Quando o assunto é maternidade

Quando o assunto é maternidade, parece que há uma espécie de aura mística que cerca as mães. Elas ganham superpoderes, como a capacidade de fazer várias coisas ao mesmo tempo, decifrar choros de bebês e, claro, resistir a qualquer cansaço. No entanto, o mito de que a maternidade automaticamente te transforma em uma entidade diferente fisicamente ainda é forte. Afinal, quem nunca ouviu a famosa frase: “Nem parece que é mãe”?

É quase como se a sociedade esperasse que a mãe devesse carregar um letreiro neon escrito “Sou mãe”, que, por algum motivo, estaria estampado em seu corpo. As pessoas ficam genuinamente chocadas quando encontram uma mãe que continua, digamos, inteira — como se tivessem imaginado que o parto envolvesse a perda de uma parte do corpo, um braço, uma perna, quem sabe?

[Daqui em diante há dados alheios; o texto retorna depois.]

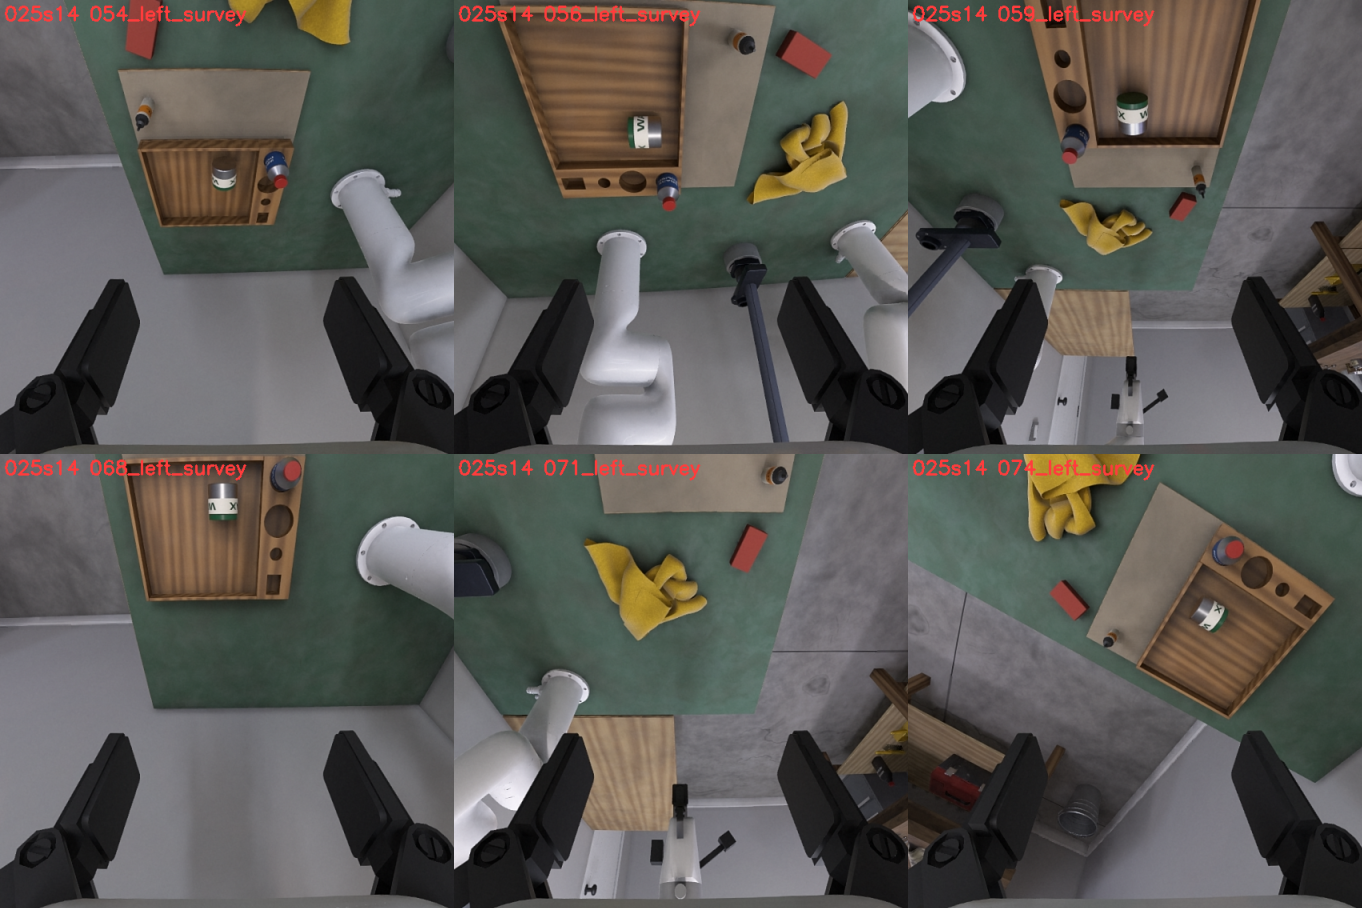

Mas o mais engraçado é essa noção bizarra de que a mulher, ao se tornar mãe, deveria, por algum motivo, ser facilmente identificável por uma transformação física misteriosa. A realidade é que as mães, assim como qualquer ser humano, têm suas batalhas diárias, mas continuam sendo elas mesmas, às vezes até com um toque a mais de força e resiliência.

No fim das contas, a maternidade é mesmo um superpoder, mas sem necessidade de rótulos ou mudanças drásticas no corpo. E quem realmente acredita que ser mãe significa “deixar de ser inteira” claramente não entende como essas mulheres mantêm tudo funcionando, inclusive elas mesmas!